The Puerto Rican parrot once numbered in the hundreds of thousands across the island. By 1975, only 13 remained in the wild, all of them in El Yunque. Habitat loss, hunting, and nest predation by rats and pearly-eyed thrashers had driven the species to the edge of extinction. Recovery efforts began with captive breeding programs and the installation of artificial nest boxes to replace the large tree cavities the parrots require. Progress has been painfully slow. Hurricane Hugo in 1989 halved the wild population. Hurricane Maria in 2017 devastated the forest canopy, stripping leaves and snapping trunks across thousands of acres. Yet the parrots persist. The Puerto Rican broad-winged hawk, the sharp-shinned hawk, and the elfin woods warbler also depend on this forest, making El Yunque one of the most critical conservation sites in the Caribbean.
Of the roughly 16 species of coqui known in Puerto Rico, 13 live in El Yunque. The most famous, Eleutherodactylus coqui, produces its two-note call beginning at sunset and continuing until dawn. The first note, the "co," warns rival males away from its territory. The second, the "qui," attracts females. Unlike most frogs, the coqui skips the tadpole stage entirely. Eggs hatch directly into miniature froglets, each guarded by the father until they emerge. This unusual reproductive strategy eliminates the need for standing water, which is why the coqui thrives in the wet leaf litter of the forest floor rather than in ponds or streams. The species has become so central to Puerto Rican identity that the phrase "soy de aqui como el coqui" (I'm from here like the coqui) is a common expression of national pride.
The forest offers trails ranging from paved interpretive walks to muddy scrambles through dense cloud forest. The Pico El Yunque Trail climbs 1,748 feet over 5.4 miles to the summit of the mountain that gives the forest its name. La Coca Trail, at 1.8 miles, crosses so many streams and such thick foliage that more hikers get lost here than anywhere else in the park. La Mina Trail leads to the most photographed waterfall in the forest, though it remained closed years after Hurricane Maria shredded its canopy. At the El Portal Rainforest Center, a walkway 60 feet above the ground puts visitors at canopy level, face to face with the bromeliads, orchids, and ferns that cling to every available surface. Below, the rivers that Spanish miners once panned for gold run clear over boulders still bearing Taino petroglyphs.
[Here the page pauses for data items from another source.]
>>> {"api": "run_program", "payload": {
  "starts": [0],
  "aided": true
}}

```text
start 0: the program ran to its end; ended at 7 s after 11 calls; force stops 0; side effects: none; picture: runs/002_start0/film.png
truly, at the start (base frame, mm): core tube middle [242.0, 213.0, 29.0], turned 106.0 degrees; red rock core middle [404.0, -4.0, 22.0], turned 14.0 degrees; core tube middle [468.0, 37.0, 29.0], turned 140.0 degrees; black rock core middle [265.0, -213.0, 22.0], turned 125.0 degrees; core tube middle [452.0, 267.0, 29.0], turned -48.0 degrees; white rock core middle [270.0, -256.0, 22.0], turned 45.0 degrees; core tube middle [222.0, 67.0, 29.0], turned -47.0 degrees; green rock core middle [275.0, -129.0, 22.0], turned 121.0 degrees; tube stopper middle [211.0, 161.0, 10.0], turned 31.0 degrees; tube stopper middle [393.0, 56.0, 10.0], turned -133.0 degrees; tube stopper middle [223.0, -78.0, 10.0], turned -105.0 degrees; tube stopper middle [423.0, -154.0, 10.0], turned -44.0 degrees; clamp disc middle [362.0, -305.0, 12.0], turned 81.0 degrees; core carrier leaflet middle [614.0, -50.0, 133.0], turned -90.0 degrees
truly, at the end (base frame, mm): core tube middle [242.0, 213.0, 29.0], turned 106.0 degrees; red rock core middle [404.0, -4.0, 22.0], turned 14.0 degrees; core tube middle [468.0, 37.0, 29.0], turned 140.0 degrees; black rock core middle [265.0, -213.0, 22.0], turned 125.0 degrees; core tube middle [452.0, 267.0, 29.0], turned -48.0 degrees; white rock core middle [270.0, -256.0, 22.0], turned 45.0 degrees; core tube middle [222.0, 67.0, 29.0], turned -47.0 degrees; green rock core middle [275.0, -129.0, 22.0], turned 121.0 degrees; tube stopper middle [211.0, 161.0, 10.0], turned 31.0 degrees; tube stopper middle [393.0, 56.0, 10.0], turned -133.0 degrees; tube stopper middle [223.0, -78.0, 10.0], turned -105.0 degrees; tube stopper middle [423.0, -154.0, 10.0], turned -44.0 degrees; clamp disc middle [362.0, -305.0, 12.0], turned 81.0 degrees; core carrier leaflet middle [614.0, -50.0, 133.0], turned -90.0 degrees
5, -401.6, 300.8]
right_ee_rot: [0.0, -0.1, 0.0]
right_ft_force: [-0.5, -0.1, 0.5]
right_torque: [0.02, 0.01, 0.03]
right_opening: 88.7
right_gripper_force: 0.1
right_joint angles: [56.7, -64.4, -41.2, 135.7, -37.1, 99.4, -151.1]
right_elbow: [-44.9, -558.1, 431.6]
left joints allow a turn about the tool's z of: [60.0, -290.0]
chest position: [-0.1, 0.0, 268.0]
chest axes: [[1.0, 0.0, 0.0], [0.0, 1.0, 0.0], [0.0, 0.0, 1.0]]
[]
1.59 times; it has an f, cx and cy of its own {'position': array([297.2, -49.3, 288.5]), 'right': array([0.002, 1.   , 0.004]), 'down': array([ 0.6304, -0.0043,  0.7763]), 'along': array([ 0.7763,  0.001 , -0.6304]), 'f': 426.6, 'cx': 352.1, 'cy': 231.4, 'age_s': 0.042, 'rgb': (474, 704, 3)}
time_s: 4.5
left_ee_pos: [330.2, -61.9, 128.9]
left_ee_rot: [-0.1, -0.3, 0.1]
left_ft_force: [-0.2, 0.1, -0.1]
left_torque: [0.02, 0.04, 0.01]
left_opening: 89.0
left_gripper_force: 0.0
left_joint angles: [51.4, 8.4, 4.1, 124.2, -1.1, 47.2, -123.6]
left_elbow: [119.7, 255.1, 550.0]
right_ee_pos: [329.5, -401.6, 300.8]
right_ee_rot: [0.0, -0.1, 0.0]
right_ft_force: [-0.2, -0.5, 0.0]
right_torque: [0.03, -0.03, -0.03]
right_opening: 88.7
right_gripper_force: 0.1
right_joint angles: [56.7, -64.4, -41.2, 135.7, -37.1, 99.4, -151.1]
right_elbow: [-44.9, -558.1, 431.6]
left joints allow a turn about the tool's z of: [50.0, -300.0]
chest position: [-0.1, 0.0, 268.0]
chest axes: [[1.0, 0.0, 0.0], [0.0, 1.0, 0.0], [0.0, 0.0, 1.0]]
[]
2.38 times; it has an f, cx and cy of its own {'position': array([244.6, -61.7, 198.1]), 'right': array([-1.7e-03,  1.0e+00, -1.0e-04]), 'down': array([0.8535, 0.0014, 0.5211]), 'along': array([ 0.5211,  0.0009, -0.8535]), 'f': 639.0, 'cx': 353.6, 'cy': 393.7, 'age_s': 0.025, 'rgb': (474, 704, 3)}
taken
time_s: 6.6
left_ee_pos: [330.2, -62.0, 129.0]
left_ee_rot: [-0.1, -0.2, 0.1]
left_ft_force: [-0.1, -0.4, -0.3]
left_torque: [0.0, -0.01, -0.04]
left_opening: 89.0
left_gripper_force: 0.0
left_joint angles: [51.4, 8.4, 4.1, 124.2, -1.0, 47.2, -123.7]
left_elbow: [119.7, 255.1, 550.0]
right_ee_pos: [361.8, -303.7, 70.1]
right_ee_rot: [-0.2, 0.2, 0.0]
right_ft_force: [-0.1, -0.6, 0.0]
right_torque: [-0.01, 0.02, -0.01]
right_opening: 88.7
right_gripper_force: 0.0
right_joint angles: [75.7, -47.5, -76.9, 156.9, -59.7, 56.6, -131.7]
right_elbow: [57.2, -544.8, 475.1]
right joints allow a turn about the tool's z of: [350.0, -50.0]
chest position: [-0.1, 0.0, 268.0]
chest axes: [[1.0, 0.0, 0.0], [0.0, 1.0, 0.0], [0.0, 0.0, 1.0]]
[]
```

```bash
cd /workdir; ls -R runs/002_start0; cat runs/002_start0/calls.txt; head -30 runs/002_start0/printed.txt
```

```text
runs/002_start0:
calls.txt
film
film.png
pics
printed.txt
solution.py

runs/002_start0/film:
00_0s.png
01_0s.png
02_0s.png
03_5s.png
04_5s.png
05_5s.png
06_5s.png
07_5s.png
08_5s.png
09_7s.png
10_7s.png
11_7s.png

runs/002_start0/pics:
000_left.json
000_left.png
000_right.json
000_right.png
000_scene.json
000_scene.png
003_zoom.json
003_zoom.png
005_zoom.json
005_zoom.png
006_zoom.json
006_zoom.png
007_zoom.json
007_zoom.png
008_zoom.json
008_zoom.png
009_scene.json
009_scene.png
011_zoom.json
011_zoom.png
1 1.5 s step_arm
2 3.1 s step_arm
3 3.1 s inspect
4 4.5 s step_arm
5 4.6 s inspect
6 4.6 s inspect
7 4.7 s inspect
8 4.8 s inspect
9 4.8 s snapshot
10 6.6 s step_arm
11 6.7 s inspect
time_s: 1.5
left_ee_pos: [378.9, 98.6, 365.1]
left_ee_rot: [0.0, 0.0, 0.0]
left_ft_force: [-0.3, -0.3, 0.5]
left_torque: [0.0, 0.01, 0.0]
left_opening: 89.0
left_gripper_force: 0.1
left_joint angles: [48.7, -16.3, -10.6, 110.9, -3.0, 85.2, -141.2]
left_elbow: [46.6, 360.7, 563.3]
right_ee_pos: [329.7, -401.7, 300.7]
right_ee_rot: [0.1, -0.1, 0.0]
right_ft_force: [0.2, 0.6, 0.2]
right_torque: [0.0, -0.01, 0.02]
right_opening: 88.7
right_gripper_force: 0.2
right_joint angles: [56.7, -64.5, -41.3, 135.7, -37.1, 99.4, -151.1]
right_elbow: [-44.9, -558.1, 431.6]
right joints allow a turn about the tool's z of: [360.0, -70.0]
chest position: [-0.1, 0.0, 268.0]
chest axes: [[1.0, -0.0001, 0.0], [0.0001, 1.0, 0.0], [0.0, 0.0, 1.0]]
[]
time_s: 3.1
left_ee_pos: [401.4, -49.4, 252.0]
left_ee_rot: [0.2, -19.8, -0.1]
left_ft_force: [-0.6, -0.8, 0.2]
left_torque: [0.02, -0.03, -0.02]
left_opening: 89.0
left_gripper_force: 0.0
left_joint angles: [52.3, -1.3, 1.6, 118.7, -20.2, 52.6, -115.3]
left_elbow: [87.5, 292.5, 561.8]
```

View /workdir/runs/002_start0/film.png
El Yunque National Forest covers the Sierra de Luquillo mountains at 18.32N, 65.78W in northeastern Puerto Rico. The forest canopy is visible as a distinct dark green mass against the surrounding lowlands, often capped by clouds even on clear days. Best viewed from 3,000-5,000 feet AGL approaching from the north or east. The nearest major airport is Luis Munoz Marin International (TJSJ/SJU), approximately 20 nautical miles to the west. Ceiba Airport (TJRV) is closer at about 10 nautical miles to the south. Expect turbulence over the mountains and reduced visibility from orographic clouds, especially on the windward eastern slopes.